Developers are inherently lazy. A good lazy developer will always try and find the simplest solution to a problem and make sure it’s tested and formatted correctly so he never has to spend time on it again. A bad lazy developer will haphazardly copy and paste whatever works with a slapdash attitude showing no pragmatic thinking at all. Fortunately, Laravel developers at fastfwd are all perfect; we never make any mistakes. However, we still like to have some fail-safes in place in the unlikely event a developer becomes complacent.
Tools we will use
– Github version control.
– Travis CI continous integration server.
– Laravel our PHP framework of choice.
– PHP CodeSniffer detects violations of a defined set of coding standards.
– PHP Unit testing framework.
– JSHint a JavaScript Code Quality Tool.
Continuous integration – the practice of frequently integrating one’s new or changed code with the existing code repository – should occur frequently enough that no intervening window remains between commit and build, and such that no errors can arise without developers noticing them and correcting them immediately.” – Martin Fowler.
Connecting your repo to Travis CI
At this point, I am assuming you have a Github repository which contains a recent install of Laravel 5.4.
To connect your repository with Travis, click on settings > Integrations & Services and Add a new service for Travis CI.
In Travis CI, you must add your repository…
…and choose to only build if you have a .travis.yml in your root directory.
.travis.yml
We need to create a simple travis config for the build process, so add this to your root
os:
- linux
language: php
php:
- '7.1'
before_script:
- composer self-update
- composer install --no-interaction
- cp .env.travis .env
- pear install pear/PHP_CodeSniffer
- phpenv rehash
- nvm install 7.7.1
- npm install npm@latest -g
- npm install -g jshint
- npm install
script:
- vendor/bin/phpunit --coverage-text
- phpcs --ignore=app/Http/Controllers/Auth,app/Http/Controllers/Controller.php app/Http/Controllers
- npm run production
- jshint resources/assets/js/modules/*
So what does this do?
It will spin up a virtual machine inside travis and perform the following operations before we run any tests (via the before_script).
- Installs a linux operating system
- Installs PHP 7.1
- Runs composer on laravel and copies over the .env file
- Installs PHPCodeSniffer
- Updates Node to 7.7.1 and Npm to the latest version
- Installs JSHint
Once the virtual machine is setup it will:
- Runs our unit tests and output a report on code coverage (should always be 100% right?)
- Runs PHPCodeSniffer and reports on any undocumented code or violations in coding standard (Laravel follows the PSR-2 coding standard and the PSR-4 autoloading standard)

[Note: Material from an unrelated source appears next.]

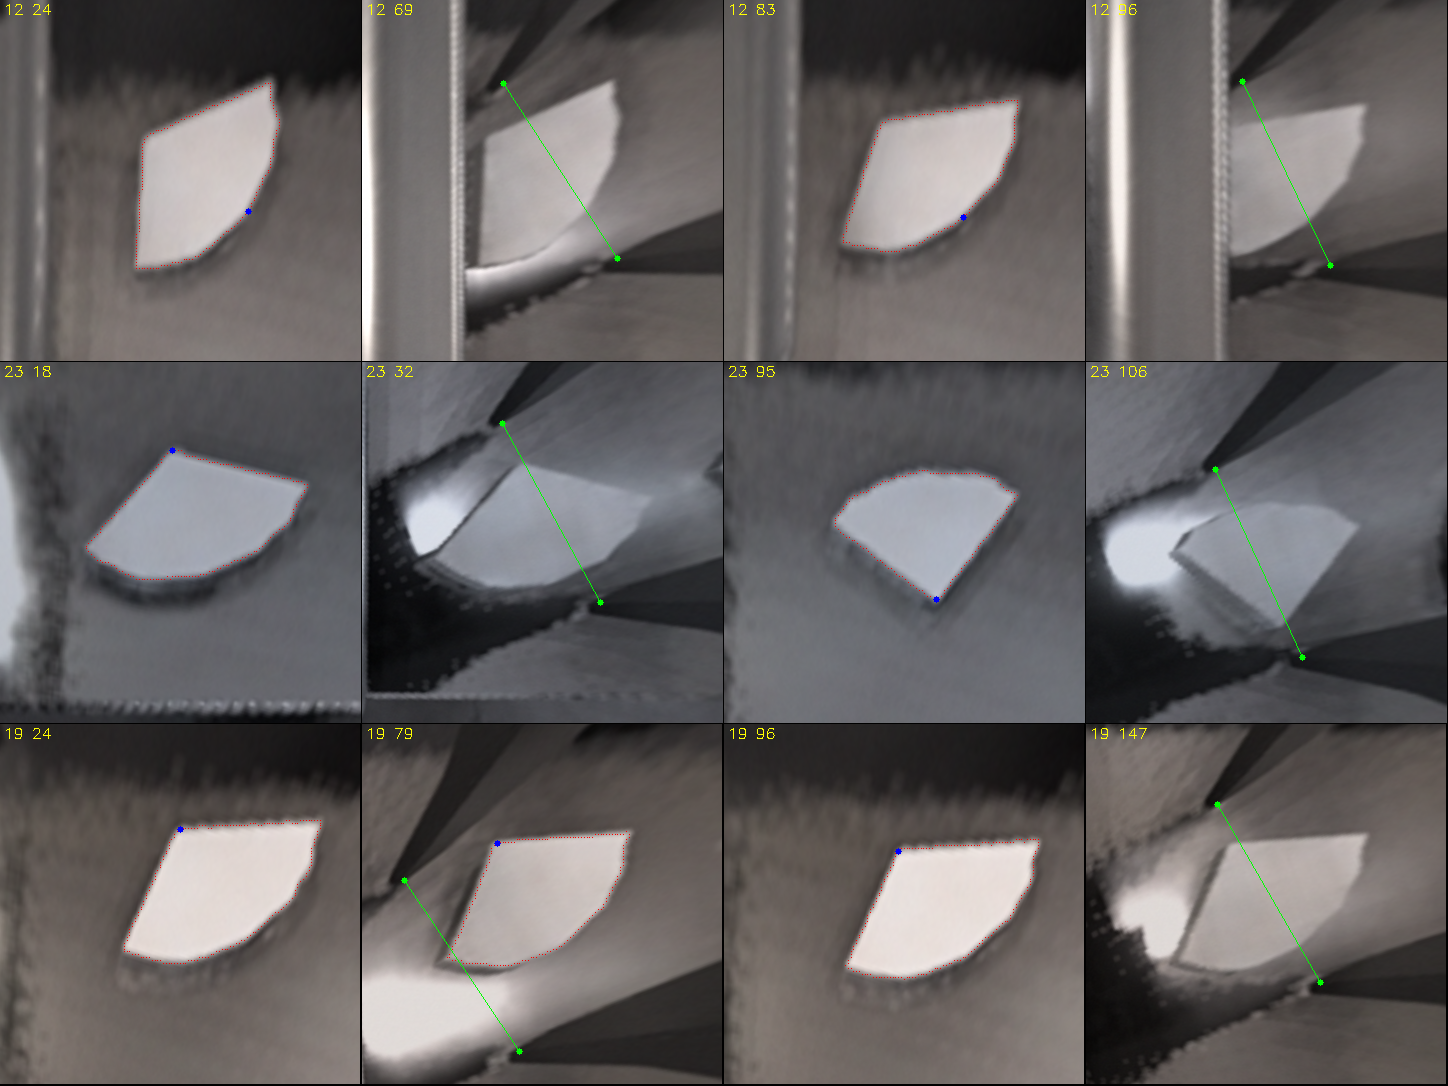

- Compiles our assets (JS, SASS, CSS etc) using Laravel Mix
- Tests for any Javascript violations
What it doesn’t do
Laravel has just changed from Elixr (gulp based) to Mix (Webpack based) and I couldn’t quickly figure out how to run SASSLint so I could not test the SASS.
THE MAGIC
Now, every time you push a commit the CI server will run the build.
GREEN – Build Passed
ORANGE – Build running
RED – Build Failed!
You can add your badge of honour (or shameful fail) to your repository with the following markdown:
[![Build Status](https://travis-ci.org/your/repo.svg?branch=master)](https://travis-ci.org/your/repo)
You are now forcing your developers to write code that passes all the basic tests.
What else can we do from here?
Travis has built-in notifications, so we can, for example, notify the team via email and Slack. In your .travis.yml add:
notifications:
slack:
on_success: never
on_fail: always
email:
- [email protected]
- [email protected]
You can find more information on notifications HERE
One step further
Check out Travis status board to setup a status board for the office. Run it on a large screen to have an instant overview of all your builds.
Then there are traffic lights…
You could set this up on a Raspberry Pi with audible alerts as well as visual alerts. But thats a project for another day.
TLDR;
Use continuous integration to prevent bad lazy developers ruining your project.